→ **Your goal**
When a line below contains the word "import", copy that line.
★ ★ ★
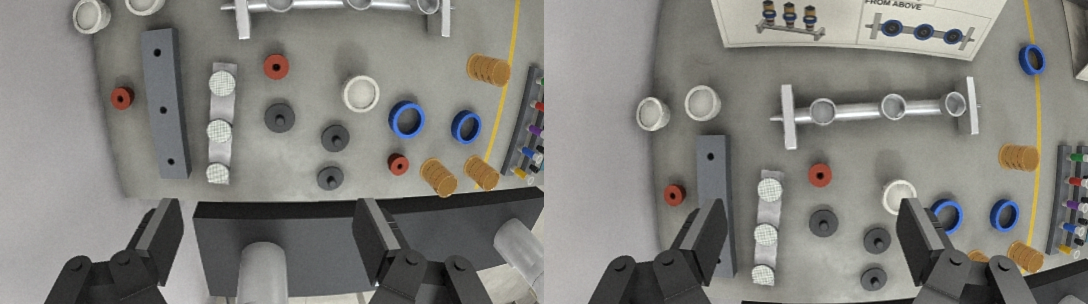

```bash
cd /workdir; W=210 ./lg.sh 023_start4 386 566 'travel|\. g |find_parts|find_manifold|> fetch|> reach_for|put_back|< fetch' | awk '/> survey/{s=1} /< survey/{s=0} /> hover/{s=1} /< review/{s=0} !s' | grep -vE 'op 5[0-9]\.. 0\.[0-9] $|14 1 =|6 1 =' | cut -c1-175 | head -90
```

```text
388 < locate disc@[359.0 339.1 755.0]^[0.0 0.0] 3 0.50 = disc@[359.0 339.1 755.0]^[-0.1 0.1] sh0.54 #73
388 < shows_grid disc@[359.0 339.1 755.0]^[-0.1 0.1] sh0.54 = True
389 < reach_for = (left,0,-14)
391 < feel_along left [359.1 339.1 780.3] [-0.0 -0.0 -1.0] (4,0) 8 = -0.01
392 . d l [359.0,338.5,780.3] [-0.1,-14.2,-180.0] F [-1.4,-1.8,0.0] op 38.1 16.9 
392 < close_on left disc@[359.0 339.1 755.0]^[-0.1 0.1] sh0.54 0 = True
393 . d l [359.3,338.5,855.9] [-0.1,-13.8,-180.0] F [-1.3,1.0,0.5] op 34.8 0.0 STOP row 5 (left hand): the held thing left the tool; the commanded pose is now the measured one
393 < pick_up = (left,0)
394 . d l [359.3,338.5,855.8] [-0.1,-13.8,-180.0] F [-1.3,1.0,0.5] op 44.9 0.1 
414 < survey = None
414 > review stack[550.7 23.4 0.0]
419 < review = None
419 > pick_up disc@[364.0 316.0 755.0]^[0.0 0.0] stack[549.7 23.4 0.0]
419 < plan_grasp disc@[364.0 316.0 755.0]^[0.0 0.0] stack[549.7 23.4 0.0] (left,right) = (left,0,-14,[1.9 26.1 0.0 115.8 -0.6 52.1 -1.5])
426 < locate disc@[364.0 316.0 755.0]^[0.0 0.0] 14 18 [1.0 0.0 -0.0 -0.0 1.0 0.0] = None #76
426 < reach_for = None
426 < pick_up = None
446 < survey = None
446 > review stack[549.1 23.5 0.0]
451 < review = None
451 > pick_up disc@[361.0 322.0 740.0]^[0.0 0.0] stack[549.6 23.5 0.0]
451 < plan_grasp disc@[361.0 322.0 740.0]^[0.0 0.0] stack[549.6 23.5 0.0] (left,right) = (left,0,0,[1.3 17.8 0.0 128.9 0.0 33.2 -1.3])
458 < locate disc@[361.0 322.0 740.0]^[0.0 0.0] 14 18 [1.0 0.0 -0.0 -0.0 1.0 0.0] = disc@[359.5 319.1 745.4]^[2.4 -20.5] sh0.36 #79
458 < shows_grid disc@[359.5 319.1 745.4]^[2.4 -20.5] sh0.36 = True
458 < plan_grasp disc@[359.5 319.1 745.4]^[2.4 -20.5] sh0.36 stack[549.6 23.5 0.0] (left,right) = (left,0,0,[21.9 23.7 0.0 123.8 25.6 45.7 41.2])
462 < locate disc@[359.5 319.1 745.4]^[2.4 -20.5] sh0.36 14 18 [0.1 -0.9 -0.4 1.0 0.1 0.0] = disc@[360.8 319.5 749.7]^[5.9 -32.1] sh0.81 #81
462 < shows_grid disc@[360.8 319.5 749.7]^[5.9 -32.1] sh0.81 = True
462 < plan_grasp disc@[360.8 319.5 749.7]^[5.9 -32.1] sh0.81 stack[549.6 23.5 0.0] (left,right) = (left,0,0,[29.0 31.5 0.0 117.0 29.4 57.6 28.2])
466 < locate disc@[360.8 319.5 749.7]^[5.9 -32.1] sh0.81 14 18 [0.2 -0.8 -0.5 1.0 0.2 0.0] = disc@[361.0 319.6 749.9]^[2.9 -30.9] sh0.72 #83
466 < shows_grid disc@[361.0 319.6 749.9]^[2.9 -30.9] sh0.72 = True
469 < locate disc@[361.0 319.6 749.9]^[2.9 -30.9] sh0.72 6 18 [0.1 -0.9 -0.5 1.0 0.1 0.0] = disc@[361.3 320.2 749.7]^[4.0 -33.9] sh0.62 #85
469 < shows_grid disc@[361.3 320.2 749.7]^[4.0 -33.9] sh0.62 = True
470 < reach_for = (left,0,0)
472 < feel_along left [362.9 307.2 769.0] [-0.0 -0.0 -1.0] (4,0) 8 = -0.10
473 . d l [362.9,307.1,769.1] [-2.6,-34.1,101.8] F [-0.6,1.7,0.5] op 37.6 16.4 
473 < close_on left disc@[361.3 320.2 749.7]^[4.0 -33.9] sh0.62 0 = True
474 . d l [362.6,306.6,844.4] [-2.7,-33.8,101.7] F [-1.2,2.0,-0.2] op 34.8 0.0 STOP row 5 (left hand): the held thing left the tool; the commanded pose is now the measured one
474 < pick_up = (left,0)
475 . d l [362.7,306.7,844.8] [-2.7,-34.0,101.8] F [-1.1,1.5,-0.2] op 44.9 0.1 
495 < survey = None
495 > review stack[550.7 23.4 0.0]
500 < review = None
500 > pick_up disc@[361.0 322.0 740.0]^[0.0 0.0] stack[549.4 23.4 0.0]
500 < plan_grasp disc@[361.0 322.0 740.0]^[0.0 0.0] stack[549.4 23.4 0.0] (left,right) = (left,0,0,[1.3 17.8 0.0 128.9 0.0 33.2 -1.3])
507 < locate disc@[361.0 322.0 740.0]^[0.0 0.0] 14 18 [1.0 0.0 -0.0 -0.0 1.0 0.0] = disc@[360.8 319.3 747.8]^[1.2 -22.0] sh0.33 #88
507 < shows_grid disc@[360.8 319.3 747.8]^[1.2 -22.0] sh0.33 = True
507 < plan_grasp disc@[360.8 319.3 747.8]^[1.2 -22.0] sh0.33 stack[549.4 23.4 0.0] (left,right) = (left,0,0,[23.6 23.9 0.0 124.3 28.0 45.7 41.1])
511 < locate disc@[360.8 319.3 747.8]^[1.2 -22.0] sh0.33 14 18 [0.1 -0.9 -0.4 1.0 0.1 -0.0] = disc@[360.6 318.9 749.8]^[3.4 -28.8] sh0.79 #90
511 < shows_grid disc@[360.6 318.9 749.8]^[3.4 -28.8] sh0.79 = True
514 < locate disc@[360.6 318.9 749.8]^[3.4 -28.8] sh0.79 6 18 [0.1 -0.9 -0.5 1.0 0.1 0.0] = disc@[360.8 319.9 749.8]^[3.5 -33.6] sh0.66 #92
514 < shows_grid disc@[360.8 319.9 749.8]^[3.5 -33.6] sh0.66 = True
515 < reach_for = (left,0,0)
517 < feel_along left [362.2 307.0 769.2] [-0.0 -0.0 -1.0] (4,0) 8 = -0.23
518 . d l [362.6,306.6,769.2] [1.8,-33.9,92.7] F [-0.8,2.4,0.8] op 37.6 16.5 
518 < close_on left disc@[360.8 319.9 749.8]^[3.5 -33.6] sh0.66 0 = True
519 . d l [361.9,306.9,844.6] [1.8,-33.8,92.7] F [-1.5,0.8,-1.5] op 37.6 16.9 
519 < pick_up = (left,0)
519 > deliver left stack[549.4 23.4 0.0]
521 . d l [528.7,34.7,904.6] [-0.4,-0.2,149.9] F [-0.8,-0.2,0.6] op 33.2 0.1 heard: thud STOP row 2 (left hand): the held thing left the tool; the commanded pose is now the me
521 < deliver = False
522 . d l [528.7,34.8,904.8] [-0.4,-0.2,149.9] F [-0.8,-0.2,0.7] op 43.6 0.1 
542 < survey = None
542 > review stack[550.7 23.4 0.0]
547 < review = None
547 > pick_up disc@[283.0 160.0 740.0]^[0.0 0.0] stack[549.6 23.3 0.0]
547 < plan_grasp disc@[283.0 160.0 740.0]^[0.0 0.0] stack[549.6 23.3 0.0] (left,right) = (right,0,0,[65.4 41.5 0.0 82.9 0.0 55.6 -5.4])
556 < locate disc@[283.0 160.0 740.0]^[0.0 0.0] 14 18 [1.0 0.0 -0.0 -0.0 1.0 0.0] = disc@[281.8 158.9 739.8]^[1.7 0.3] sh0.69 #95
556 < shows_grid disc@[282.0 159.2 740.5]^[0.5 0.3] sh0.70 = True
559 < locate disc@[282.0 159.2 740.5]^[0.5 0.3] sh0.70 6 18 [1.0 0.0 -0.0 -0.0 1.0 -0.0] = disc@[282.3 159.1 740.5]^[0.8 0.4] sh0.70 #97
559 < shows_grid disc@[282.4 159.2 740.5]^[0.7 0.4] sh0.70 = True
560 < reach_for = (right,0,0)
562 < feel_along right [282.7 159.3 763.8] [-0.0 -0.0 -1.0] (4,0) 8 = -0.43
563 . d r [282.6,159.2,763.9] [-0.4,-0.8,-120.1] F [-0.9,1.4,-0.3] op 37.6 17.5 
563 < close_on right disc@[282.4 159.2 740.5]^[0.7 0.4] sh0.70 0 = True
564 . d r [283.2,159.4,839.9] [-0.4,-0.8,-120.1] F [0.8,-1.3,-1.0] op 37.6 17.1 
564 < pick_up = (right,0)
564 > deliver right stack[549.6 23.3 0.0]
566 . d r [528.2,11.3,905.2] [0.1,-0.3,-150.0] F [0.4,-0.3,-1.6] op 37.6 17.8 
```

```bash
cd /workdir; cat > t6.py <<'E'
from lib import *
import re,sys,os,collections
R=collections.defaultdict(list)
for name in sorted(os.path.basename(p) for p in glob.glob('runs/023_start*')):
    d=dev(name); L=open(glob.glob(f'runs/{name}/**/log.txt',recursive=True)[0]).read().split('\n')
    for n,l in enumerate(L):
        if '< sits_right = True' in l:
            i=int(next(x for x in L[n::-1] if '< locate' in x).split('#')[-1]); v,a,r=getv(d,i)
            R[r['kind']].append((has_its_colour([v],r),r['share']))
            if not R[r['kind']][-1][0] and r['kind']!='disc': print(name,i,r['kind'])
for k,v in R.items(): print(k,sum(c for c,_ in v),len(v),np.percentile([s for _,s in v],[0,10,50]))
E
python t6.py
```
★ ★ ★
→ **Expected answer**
from lib import *
import re,sys,os,collections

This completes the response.